Nurse: 'It's time for your shot little Sling,..I promise,this won't hurt a bit'..
It occurred to me that,in point of actual fact,this thing was gonna hurt like a sonofabitch,..so I offered up my most eloquent protest.
Little Sling: 'WHAAAAAAAA!!'
Nurse: 'Now,now..This will all be over in a second'.
Big Sister: 'Yeah Little Sling,..don't be such a big baby!'.
Little Sling: 'WHHAAAAAAAAA!!!'..
Clearly,I had made a compelling argument,because the nurse gently refrained,..when suddenly,something outside the window next to my bed caught her attention.

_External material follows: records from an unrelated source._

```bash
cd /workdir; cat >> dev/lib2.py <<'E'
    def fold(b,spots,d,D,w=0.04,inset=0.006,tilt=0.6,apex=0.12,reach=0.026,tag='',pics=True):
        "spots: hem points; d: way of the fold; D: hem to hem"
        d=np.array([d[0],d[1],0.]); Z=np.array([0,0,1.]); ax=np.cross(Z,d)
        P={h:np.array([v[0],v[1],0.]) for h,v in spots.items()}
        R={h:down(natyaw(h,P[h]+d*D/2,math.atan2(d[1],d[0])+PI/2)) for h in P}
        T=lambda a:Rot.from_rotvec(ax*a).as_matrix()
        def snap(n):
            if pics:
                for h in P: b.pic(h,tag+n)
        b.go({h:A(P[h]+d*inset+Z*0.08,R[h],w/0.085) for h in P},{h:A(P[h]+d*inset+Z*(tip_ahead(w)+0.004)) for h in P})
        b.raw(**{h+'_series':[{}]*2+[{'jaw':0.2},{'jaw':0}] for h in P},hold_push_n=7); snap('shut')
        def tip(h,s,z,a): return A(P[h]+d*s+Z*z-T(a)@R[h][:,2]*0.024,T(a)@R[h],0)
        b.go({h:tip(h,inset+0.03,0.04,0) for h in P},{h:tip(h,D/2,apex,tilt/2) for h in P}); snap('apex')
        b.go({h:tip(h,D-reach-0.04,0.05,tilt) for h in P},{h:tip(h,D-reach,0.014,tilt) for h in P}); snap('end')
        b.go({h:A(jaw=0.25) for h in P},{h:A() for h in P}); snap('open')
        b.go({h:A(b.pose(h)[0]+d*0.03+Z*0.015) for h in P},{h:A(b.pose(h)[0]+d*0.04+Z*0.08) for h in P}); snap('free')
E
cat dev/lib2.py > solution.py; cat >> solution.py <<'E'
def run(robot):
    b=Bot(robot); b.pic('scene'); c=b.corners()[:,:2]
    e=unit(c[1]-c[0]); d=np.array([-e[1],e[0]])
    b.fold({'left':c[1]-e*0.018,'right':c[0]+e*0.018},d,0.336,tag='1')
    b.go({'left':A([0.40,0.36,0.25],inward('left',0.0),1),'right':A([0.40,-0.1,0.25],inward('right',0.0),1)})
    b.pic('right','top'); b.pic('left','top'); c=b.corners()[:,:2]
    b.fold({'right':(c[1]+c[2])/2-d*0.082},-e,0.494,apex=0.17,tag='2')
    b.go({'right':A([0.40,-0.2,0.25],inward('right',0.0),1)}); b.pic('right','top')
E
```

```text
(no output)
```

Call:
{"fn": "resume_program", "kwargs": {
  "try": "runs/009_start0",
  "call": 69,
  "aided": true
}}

Nurse: 'Oh my goodness!..There's a Giraffe outside!'..
Little Sling: '???!!'..
Quite naturally,I leapt to the window in an effort to behold this wondrous sight and,..wait a minute?,..I don't see no Gira..
**STAB!**
When I woke up,the room was darkened,my sister was sleeping soundly,and my throat hurt like hell!..This is my recollection .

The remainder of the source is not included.